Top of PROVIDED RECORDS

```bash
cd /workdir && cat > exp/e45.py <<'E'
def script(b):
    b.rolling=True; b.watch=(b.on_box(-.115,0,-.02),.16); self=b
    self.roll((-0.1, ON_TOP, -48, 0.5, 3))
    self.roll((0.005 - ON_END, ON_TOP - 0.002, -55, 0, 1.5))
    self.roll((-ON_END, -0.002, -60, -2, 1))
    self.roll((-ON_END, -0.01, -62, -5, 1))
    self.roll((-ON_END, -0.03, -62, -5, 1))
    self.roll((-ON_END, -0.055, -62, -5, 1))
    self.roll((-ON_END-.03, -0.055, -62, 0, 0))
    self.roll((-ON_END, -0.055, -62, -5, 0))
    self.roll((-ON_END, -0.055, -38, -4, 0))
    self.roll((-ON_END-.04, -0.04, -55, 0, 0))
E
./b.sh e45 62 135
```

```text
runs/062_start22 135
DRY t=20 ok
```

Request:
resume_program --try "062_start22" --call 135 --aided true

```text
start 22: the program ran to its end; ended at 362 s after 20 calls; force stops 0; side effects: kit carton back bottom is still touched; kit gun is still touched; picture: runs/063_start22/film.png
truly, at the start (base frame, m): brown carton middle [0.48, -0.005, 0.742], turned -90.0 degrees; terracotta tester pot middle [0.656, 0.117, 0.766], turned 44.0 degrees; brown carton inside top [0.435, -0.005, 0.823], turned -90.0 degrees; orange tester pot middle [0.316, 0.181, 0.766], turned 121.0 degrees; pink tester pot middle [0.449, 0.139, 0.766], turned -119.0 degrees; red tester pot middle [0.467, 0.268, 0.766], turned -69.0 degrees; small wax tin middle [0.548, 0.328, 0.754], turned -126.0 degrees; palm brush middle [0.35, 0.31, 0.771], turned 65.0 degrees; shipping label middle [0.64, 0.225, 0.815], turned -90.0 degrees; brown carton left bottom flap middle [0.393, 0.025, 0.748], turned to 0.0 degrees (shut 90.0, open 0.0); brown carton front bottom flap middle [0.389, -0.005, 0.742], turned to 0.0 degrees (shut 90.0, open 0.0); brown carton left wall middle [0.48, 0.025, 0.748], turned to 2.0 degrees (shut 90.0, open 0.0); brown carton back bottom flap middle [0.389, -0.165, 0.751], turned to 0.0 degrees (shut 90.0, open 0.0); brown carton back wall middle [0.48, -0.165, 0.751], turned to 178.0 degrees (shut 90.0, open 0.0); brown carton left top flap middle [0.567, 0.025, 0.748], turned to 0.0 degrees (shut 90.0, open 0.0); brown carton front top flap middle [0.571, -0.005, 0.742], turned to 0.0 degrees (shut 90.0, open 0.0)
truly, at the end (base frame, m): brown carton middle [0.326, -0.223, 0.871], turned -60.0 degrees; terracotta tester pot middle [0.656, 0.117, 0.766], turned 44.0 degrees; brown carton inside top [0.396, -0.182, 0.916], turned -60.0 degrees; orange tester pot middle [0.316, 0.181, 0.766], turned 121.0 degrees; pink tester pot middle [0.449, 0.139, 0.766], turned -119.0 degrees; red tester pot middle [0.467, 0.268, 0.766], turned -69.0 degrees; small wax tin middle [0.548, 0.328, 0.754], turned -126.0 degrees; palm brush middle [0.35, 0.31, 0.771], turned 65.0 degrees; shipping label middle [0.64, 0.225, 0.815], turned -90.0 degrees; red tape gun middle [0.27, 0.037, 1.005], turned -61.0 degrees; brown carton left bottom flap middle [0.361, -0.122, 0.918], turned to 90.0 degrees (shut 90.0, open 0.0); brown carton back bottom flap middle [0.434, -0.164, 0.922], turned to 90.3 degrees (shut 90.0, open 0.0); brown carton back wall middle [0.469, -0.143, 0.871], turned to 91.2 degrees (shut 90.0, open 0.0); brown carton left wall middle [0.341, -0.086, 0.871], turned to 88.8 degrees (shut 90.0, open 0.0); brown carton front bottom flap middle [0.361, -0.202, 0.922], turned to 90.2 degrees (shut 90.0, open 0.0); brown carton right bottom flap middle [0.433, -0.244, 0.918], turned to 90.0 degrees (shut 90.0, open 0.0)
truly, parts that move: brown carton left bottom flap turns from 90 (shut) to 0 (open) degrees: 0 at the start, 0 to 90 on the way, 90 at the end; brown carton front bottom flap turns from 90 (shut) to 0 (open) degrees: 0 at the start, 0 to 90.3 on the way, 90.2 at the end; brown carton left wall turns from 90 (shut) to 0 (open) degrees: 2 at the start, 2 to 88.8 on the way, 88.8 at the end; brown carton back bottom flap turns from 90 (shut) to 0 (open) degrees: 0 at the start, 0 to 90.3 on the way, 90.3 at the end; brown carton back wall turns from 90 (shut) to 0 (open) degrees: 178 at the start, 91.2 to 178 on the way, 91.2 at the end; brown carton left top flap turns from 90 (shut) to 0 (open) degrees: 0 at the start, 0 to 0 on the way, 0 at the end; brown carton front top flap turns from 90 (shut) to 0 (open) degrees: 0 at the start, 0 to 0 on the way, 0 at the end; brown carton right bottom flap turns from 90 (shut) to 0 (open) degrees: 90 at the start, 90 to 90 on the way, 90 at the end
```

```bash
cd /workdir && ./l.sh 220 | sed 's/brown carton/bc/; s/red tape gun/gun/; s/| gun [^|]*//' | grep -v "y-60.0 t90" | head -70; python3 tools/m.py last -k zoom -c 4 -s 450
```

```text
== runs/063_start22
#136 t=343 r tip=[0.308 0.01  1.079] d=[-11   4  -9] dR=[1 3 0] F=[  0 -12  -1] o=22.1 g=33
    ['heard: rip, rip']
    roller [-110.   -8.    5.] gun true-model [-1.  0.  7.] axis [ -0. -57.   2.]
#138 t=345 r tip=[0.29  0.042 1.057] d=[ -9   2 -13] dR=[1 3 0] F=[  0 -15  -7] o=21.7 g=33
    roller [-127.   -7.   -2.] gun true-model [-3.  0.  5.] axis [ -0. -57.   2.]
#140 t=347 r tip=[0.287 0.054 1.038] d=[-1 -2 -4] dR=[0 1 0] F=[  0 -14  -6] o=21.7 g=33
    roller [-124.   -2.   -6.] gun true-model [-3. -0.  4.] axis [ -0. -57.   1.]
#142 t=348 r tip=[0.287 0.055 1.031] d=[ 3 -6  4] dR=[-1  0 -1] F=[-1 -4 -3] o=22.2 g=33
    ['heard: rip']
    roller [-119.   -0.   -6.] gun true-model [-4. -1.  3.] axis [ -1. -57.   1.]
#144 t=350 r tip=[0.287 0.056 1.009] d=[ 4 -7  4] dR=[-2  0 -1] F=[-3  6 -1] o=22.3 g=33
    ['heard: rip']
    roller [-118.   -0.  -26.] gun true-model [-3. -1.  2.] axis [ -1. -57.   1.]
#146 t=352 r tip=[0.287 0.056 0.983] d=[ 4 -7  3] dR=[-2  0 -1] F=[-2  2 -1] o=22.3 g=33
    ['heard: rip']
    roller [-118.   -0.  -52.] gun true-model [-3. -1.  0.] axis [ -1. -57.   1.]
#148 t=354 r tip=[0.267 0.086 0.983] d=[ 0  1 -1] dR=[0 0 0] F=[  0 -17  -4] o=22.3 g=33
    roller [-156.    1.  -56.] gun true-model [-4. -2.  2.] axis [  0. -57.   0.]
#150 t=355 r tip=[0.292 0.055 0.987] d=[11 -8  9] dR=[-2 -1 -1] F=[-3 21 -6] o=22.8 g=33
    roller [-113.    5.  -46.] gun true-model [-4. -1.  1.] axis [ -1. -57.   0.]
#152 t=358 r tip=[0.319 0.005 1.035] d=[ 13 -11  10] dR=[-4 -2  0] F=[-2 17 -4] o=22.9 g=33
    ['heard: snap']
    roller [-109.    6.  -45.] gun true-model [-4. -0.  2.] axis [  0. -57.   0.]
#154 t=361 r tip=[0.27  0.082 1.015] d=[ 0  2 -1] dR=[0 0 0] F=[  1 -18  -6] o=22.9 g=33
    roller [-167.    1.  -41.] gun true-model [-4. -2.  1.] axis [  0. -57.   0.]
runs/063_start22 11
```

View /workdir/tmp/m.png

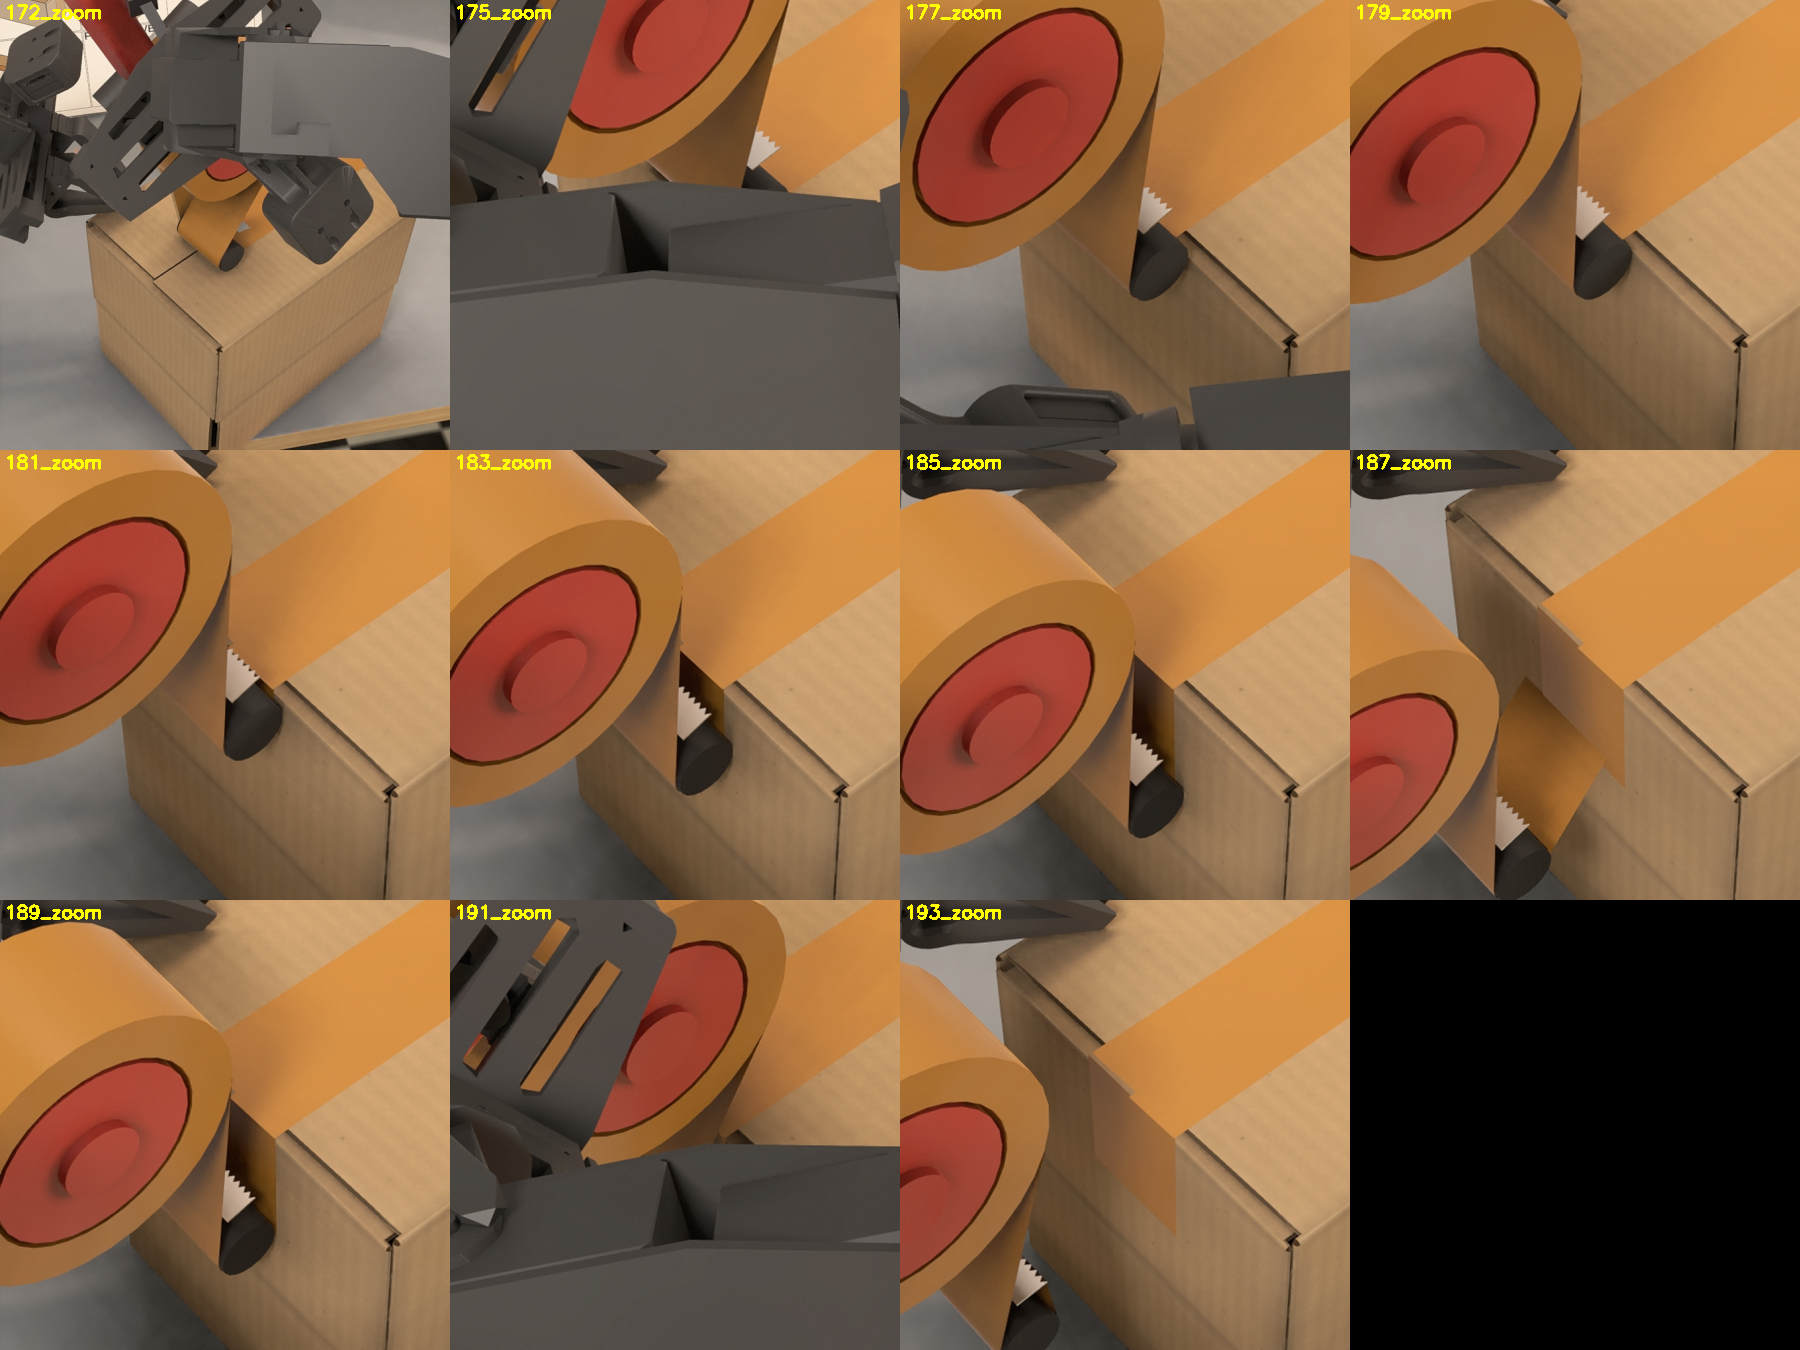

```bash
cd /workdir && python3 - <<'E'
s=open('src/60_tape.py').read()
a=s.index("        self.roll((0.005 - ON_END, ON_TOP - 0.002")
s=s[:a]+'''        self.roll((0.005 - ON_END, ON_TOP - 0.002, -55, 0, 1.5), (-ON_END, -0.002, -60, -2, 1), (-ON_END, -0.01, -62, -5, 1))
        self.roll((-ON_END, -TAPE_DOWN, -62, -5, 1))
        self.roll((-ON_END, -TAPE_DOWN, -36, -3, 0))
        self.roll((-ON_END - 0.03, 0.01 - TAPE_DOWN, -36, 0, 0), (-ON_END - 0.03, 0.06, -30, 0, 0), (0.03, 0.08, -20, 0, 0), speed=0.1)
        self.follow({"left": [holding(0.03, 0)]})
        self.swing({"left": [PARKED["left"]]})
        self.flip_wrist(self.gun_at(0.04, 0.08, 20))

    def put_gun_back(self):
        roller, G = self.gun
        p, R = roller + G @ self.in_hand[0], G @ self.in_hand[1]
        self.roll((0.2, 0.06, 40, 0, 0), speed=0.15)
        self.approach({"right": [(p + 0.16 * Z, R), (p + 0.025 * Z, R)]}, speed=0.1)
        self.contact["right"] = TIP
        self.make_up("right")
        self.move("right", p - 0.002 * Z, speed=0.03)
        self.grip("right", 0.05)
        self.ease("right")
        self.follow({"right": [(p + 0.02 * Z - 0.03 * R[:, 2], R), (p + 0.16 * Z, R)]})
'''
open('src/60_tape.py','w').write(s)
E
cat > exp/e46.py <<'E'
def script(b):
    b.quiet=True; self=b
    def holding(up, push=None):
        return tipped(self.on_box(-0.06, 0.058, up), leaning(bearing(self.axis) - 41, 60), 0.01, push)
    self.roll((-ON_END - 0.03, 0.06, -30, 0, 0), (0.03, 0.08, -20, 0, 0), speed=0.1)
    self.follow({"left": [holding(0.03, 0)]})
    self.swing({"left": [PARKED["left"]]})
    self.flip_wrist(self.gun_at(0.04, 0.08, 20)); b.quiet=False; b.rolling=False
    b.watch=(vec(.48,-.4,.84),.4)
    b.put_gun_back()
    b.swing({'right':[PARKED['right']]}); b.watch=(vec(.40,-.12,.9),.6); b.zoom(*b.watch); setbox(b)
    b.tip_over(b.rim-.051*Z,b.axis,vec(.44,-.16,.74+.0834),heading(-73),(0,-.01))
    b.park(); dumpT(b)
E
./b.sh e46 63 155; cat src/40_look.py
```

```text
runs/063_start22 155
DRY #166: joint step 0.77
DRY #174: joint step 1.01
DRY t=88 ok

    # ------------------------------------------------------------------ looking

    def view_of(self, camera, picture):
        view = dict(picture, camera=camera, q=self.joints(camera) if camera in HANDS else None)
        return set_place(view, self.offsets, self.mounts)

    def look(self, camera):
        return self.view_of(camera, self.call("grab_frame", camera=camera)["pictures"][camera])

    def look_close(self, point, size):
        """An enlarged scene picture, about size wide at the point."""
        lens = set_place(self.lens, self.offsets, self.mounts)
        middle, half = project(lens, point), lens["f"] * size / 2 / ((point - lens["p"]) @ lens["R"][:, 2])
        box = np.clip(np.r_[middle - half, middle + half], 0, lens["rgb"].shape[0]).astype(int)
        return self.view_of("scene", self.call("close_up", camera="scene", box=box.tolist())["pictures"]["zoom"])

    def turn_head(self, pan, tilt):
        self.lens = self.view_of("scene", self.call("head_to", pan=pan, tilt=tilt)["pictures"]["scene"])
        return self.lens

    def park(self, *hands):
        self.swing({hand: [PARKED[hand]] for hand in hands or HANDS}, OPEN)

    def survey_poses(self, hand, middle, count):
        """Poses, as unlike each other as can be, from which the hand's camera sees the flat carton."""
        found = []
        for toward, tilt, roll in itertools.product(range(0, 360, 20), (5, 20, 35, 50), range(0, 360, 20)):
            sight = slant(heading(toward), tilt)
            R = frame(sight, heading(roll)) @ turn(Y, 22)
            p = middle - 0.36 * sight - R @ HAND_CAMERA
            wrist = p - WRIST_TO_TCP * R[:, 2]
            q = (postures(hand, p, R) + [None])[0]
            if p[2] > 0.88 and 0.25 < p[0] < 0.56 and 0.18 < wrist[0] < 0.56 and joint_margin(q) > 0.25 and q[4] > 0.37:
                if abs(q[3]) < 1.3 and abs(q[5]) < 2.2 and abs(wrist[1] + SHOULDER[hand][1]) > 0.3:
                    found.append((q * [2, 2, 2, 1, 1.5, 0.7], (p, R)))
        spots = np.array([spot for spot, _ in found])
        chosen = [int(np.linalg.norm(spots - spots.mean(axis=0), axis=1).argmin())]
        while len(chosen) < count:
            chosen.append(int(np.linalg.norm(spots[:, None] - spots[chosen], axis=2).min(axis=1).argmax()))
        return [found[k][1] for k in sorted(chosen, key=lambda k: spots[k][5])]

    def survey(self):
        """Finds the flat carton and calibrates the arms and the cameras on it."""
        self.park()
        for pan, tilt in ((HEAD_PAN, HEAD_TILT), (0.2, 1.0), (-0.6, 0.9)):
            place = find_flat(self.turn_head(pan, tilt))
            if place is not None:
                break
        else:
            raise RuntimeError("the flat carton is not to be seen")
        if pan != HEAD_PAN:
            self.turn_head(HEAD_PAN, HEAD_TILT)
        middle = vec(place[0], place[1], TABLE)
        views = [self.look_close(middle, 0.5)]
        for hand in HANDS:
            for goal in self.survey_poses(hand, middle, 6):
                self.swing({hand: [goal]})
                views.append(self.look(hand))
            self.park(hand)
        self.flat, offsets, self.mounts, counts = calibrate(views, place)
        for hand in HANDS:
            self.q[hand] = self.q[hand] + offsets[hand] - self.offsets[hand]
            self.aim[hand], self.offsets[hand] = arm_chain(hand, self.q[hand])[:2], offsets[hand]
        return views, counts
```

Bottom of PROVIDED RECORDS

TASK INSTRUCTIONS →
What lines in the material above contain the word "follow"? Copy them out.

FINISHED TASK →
        self.follow({"left": [holding(0.03, 0)]})
        self.follow({"right": [(p + 0.02 * Z - 0.03 * R[:, 2], R), (p + 0.16 * Z, R)]})
    self.follow({"left": [holding(0.03, 0)]})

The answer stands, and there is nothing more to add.